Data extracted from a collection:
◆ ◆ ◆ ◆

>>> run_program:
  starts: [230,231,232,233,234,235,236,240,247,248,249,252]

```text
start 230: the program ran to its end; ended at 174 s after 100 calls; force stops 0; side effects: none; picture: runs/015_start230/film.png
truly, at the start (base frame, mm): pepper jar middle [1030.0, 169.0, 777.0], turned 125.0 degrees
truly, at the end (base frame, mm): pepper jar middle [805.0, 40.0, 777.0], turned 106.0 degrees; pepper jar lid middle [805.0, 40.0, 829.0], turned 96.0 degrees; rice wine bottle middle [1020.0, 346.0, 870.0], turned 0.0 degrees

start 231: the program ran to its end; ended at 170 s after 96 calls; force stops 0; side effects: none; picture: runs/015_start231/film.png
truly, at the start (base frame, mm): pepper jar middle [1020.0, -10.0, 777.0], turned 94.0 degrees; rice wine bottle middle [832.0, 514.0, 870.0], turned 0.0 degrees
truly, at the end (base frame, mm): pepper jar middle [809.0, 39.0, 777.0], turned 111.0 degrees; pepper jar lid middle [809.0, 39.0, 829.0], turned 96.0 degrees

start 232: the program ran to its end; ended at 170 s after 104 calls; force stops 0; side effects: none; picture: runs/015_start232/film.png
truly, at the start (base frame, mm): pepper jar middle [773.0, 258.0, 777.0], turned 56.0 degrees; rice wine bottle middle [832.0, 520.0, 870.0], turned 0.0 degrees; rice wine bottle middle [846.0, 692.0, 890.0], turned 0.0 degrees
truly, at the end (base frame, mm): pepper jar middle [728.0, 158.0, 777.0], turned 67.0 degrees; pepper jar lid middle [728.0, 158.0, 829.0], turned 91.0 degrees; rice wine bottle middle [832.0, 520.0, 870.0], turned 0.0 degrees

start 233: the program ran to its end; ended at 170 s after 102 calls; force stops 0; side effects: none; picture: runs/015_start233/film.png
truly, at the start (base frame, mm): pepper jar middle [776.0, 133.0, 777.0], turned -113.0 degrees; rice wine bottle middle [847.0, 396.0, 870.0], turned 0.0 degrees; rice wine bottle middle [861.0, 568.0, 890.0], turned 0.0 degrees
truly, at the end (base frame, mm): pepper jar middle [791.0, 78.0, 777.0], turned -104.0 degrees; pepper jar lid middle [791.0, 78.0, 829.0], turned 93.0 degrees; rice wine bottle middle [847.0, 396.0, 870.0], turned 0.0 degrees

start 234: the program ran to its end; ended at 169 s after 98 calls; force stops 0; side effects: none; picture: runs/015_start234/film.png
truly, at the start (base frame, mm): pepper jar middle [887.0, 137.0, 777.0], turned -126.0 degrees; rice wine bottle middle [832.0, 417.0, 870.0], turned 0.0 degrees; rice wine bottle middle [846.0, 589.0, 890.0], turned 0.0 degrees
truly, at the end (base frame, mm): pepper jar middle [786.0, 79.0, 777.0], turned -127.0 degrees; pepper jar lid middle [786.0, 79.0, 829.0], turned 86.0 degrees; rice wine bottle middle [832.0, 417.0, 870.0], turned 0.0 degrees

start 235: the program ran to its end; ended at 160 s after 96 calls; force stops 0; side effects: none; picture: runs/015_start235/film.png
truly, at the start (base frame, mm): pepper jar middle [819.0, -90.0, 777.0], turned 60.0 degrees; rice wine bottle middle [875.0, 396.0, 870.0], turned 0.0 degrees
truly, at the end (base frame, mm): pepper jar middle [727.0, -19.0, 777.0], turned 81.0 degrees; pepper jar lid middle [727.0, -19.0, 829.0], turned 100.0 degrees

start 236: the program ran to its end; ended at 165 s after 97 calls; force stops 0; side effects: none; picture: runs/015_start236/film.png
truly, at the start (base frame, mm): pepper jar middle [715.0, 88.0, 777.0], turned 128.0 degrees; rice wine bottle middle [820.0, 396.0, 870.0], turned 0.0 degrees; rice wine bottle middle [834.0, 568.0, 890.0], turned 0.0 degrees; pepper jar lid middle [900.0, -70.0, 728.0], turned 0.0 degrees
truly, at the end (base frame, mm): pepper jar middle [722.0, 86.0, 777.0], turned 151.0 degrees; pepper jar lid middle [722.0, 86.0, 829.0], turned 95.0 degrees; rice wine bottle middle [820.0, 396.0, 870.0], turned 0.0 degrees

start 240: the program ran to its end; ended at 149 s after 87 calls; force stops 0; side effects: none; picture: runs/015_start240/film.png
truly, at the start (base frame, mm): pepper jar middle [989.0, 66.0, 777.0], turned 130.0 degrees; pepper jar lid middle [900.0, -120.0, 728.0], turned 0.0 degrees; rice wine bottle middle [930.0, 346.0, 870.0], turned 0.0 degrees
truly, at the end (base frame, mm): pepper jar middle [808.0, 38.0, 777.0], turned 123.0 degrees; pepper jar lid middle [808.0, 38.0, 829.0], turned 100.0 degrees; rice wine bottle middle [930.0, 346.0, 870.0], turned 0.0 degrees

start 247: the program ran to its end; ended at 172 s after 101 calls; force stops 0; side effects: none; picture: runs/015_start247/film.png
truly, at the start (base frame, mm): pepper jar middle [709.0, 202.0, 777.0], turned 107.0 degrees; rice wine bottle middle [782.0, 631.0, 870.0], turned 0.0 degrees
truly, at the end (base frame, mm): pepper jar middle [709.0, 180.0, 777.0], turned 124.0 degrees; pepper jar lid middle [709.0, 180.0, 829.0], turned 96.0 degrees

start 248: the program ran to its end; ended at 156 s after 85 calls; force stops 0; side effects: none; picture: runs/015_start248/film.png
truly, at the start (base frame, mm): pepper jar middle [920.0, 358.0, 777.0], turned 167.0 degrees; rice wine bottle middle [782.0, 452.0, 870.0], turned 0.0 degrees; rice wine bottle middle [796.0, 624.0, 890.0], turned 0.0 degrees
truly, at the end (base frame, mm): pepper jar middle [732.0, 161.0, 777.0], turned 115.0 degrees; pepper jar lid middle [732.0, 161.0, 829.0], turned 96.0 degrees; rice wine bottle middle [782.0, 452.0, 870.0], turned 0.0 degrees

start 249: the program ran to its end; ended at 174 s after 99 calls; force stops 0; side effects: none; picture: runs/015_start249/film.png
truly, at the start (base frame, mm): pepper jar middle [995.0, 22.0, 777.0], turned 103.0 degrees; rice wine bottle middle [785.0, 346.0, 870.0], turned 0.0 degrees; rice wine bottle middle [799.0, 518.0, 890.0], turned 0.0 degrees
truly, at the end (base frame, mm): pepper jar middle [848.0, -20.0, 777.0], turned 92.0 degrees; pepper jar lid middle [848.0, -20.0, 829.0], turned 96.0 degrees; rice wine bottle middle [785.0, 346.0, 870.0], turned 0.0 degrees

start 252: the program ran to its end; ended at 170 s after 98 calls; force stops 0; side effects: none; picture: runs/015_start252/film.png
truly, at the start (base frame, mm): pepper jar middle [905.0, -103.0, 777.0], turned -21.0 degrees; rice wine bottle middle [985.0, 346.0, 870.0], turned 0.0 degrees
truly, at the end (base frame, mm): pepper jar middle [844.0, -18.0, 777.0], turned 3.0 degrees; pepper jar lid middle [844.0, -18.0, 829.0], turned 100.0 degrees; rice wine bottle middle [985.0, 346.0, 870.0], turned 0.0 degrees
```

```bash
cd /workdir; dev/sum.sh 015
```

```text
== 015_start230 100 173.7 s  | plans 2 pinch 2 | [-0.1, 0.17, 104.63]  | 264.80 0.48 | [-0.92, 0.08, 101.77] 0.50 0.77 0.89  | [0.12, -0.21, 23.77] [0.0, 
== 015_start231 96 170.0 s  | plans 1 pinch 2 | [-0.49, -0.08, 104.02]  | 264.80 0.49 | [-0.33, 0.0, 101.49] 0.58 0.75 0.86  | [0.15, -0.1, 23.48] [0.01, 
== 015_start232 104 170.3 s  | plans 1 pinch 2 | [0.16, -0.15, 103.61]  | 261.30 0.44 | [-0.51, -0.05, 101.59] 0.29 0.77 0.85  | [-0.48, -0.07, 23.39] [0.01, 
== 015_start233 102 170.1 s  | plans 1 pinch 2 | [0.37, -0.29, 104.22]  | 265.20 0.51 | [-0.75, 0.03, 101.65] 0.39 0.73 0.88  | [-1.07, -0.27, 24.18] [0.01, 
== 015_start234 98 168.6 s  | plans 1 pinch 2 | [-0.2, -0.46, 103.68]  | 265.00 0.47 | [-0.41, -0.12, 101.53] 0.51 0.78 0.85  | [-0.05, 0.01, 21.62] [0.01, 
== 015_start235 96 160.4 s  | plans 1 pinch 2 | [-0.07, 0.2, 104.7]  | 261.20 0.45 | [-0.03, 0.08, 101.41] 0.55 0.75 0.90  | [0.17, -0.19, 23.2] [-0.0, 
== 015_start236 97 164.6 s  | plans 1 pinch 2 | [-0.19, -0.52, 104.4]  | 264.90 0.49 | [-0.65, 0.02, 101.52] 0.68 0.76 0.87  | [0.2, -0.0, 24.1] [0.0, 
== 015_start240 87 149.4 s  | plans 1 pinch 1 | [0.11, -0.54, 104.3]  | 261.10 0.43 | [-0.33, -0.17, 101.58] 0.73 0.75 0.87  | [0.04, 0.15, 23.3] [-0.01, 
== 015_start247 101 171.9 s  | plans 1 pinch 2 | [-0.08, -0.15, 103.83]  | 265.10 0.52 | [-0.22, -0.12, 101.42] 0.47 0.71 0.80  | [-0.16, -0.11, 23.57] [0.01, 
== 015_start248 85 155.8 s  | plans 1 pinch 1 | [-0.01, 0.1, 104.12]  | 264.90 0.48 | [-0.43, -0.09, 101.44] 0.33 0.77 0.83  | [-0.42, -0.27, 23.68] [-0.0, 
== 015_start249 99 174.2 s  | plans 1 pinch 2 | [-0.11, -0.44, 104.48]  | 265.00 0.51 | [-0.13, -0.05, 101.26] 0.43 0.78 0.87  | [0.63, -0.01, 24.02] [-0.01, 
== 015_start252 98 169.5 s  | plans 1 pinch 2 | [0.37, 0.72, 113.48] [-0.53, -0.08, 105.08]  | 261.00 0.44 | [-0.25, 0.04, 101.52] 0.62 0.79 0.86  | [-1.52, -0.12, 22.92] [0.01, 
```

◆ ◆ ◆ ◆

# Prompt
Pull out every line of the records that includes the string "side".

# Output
start 230: the program ran to its end; ended at 174 s after 100 calls; force stops 0; side effects: none; picture: runs/015_start230/film.png
start 231: the program ran to its end; ended at 170 s after 96 calls; force stops 0; side effects: none; picture: runs/015_start231/film.png
start 232: the program ran to its end; ended at 170 s after 104 calls; force stops 0; side effects: none; picture: runs/015_start232/film.png
start 233: the program ran to its end; ended at 170 s after 102 calls; force stops 0; side effects: none; picture: runs/015_start233/film.png
start 234: the program ran to its end; ended at 169 s after 98 calls; force stops 0; side effects: none; picture: runs/015_start234/film.png
start 235: the program ran to its end; ended at 160 s after 96 calls; force stops 0; side effects: none; picture: runs/015_start235/film.png
start 236: the program ran to its end; ended at 165 s after 97 calls; force stops 0; side effects: none; picture: runs/015_start236/film.png
start 240: the program ran to its end; ended at 149 s after 87 calls; force stops 0; side effects: none; picture: runs/015_start240/film.png
start 247: the program ran to its end; ended at 172 s after 101 calls; force stops 0; side effects: none; picture: runs/015_start247/film.png
start 248: the program ran to its end; ended at 156 s after 85 calls; force stops 0; side effects: none; picture: runs/015_start248/film.png
start 249: the program ran to its end; ended at 174 s after 99 calls; force stops 0; side effects: none; picture: runs/015_start249/film.png
start 252: the program ran to its end; ended at 170 s after 98 calls; force stops 0; side effects: none; picture: runs/015_start252/film.png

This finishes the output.